FRIENDSHIP, RECOVERY, LIFE
By Christopher Pachik
I was messed up. My high school sweetheart Jamie still tried to help me. Even through my active addiction, she was trying to help me, but she enabled me to manipulate her out of money and love. Using people I called friends was normal then, but in recovery I realized I had harmed her.
For a long time, friends were just people I befriended because they had something that I needed or vice versa. It has been in recovery – and only in recovery, that I found true friends. People who generally care about you because they like the person you are. I was “running and gunning”, as I like to call it, for so long that I had no real friends. Being in active addiction for 10 years has taught me to cherish these friendships obtained through recovery and in Christ Jesus.
“If either men fall down, one can help the other up. But pity anyone who falls and has no one to help them up.” Ecclesiastes 4;10
Fellowship and friendship in recovery is based on the understanding that as humans we all fall down, but if we are living by honest, spiritual and biblical principles, then we accept our duty to pick a fellow brother up. There is no way to succeed if we try to do recovery alone. It is a pay-it-forward program. We only gain progress in recovery by giving ourselves away.
My sponsor, who is now my best friend, Cadet Robert Coriston, took me through the 12 steps and discipled me. There is something about completely vulnerable with another human being about all of your fears, defects and just bad things you have done that brings you closer. It was through “cleaning my side of the street” that allowed me to be open-minded and willing to hear God’s calling on my life. Completely clear-minded and healthy for the first time, I started to hear this voice that was telling me “it is going to be ok”. Then I remembered a scripture Rob had given me: “Come to me, all who are weary and burdened, and I will give you rest.” (Matthew 11:28)

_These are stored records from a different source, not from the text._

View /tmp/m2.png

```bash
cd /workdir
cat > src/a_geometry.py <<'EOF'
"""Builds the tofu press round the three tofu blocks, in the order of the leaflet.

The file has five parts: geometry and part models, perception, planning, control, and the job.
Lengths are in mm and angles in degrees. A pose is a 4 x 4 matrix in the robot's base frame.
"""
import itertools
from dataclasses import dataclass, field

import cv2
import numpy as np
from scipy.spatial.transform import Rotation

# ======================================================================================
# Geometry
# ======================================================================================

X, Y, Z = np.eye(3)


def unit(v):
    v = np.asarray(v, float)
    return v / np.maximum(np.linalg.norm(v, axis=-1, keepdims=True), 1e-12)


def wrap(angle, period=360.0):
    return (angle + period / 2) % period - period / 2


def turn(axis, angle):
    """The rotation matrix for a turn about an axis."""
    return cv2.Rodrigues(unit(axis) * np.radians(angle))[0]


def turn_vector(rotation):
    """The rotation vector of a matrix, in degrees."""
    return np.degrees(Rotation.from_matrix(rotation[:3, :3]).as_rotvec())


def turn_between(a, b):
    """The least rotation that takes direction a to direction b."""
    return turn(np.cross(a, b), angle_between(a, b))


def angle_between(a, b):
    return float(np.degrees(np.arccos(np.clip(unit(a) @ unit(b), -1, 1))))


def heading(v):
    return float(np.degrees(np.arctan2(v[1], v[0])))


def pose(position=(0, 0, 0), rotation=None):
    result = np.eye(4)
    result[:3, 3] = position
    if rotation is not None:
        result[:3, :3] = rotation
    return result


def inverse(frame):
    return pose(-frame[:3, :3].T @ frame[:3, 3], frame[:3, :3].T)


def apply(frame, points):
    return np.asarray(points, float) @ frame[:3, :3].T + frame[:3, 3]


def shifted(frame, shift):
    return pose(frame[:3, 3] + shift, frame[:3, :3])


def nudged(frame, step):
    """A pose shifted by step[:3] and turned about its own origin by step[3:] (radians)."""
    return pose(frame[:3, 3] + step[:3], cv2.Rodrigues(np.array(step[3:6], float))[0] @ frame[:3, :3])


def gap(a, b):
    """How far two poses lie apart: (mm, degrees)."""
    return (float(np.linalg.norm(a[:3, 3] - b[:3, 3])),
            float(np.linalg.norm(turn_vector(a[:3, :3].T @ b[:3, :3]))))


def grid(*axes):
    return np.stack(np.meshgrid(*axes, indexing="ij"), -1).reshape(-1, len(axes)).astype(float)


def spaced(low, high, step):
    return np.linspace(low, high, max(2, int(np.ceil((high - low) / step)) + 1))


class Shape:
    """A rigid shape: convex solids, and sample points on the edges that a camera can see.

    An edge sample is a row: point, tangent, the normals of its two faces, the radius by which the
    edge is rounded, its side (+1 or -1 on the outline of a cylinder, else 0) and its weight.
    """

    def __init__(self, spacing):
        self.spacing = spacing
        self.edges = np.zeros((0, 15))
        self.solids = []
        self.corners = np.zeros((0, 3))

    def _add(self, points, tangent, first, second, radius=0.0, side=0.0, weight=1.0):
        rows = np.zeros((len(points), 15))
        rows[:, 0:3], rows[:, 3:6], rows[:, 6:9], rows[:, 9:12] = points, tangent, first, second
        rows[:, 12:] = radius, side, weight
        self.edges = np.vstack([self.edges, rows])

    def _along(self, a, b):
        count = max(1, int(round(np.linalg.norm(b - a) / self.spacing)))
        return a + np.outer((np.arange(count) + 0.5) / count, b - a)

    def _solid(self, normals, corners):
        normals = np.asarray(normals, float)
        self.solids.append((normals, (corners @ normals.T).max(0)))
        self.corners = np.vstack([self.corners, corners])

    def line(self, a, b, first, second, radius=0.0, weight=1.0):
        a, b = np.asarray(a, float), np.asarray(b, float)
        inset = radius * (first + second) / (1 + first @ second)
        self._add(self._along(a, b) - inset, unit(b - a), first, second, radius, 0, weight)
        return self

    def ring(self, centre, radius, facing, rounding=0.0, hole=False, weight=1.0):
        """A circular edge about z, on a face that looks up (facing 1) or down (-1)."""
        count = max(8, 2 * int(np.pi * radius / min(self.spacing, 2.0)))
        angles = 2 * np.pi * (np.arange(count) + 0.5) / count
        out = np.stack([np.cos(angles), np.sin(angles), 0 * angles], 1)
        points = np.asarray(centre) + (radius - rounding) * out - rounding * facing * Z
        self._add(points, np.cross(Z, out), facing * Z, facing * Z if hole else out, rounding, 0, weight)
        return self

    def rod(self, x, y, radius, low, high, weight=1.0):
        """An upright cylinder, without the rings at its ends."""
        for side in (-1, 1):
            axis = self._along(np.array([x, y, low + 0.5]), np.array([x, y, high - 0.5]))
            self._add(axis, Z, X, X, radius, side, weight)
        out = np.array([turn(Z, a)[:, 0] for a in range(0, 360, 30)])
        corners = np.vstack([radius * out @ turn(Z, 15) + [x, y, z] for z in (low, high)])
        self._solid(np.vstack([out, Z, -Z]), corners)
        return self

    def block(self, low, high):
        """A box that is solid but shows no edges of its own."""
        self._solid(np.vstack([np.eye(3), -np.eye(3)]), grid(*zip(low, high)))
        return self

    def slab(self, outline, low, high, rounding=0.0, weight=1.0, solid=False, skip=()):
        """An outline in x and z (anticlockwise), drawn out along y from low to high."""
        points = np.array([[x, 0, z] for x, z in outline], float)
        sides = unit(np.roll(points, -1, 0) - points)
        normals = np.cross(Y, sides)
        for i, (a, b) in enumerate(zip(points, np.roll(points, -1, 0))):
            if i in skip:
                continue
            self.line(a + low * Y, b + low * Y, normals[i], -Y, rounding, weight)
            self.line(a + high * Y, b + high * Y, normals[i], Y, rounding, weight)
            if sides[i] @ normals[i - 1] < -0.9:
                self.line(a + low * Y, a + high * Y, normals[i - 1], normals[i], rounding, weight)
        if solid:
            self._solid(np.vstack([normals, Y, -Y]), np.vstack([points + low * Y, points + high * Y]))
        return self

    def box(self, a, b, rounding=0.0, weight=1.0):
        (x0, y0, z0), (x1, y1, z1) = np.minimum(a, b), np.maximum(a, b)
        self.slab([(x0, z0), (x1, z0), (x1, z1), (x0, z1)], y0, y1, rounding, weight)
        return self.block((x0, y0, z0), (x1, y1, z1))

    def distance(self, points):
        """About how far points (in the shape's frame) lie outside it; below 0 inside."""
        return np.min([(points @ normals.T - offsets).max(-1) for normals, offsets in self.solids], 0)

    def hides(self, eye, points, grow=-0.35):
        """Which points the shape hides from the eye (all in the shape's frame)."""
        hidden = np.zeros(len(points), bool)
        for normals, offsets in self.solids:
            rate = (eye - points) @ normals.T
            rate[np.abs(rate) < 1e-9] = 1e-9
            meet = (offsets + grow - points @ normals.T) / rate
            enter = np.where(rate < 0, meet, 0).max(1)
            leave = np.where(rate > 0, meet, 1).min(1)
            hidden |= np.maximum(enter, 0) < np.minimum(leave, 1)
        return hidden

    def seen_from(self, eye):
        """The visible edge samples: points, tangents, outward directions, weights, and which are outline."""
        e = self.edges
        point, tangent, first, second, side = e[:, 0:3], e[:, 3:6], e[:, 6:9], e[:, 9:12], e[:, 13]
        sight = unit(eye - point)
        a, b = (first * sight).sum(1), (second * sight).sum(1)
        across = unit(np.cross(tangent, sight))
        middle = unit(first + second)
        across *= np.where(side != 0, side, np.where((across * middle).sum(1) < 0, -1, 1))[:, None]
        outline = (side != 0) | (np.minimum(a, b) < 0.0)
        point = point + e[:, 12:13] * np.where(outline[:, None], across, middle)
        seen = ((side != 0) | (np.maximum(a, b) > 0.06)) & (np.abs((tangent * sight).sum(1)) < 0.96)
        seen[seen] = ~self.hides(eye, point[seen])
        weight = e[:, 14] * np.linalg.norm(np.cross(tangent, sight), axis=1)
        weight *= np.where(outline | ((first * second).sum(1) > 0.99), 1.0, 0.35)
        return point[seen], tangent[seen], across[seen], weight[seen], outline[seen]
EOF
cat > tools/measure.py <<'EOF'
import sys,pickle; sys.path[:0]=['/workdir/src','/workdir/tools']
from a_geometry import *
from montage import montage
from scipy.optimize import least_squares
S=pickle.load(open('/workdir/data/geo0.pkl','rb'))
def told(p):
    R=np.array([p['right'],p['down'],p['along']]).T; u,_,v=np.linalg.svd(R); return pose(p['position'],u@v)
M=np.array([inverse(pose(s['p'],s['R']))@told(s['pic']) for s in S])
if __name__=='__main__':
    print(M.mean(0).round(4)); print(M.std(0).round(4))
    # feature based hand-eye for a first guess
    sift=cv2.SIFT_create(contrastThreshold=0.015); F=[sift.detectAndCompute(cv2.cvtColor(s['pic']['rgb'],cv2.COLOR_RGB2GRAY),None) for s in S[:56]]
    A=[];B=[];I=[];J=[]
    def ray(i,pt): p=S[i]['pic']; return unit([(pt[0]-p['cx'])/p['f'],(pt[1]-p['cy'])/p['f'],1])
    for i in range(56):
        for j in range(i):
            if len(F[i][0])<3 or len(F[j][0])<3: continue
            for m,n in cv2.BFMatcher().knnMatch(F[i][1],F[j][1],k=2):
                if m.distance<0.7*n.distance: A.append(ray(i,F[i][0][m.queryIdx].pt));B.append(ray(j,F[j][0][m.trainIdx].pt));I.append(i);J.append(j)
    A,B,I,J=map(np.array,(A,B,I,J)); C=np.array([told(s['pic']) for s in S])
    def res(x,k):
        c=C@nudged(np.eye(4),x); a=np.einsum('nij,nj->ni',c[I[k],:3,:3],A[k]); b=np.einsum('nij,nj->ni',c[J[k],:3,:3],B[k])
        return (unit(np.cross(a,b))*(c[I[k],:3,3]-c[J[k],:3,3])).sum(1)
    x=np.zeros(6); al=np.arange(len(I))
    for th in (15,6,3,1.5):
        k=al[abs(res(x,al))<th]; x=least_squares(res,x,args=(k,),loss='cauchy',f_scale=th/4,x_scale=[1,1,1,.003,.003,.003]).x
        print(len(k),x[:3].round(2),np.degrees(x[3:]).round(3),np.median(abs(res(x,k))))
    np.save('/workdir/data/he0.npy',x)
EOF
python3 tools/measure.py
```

I was so sick and tired of being sick and tired that I listened to what Rob had been telling me about laying it all down at the altar and starting life as a new creation through Christ. On February 3rd, 2014 at the Suncoast Adult Rehabilitation Center (ARC) in St. Petersburg, Florida, I gave my life to Christ as my mentor, my sponsor and my best friend Rob and Col. Mark Bell prayed over me. I cried tears of joy for the first time in my life.
Rejuvenated by power of Jesus Christ, it was now my turn to pass it on. It was great to start discipling other guys at the ARC. Our 12th step in Alcoholics Anonymous states “after having a spiritual awakening as a result of these steps, we carry the message to other alcoholics and practice these principles in all of our affairs.” Discipleship and sponsorship are one and the same – they are about teaching the way as we have been taught. Jesus never sent out disciples on their own nor did he travel alone. He did this so that in times of need they could lean on and support one another like a friend would. In recovery, we believe in the same principle of fellowship with one another. Friendship means more to me than just a word; it means life-long brothers and sisters in Christ.
Repairing relationships is part of the recovery process. In A.A. our 9th step is to make an amends to those we have harmed. So I had Jamie, my high school sweetheart, on my mind. The problem with this was that she had moved to New York. In fact, she had not been home in 10 years even to visit.
While I was staying at the ARC, I had the chance to wash dishes at a friend’s restaurant in my hometown to make a little pocket money on weekends. One Saturday morning in March 2014, I was walking out of the back with a bus tub full of clean dishes. Home for only one day, a young woman walked in the front door of the restaurant – and it was Jamie! I dropped the whole tub of dishes and started sobbing right then and there. I ran over to her with tears in my eyes told her what God had been doing in my life, how much I have changed and how much I regretted the way I treated her. “What can I do to make up for all the bad things I have done to you?” I asked. Her response is one of the things that keeps me sober, she said: “Just keep doing what you are doing and help others as you were helped.” She is one of my biggest supporters and friends to this day.
Recovery taught me how to care about others over myself, but it is God’s unfathomable grace that allows me to be a friend to someone else. At heart, the Christian life is a recovery journey. Sharing the journey keeps us on it and in it.
Christopher Pachik is a graduate of the Suncoast ARC and an accepted candidate for the training school for officers (2016-2018). He is currently employed as a Salvation Army Mission Specialist at Clearwater Corps in Florida.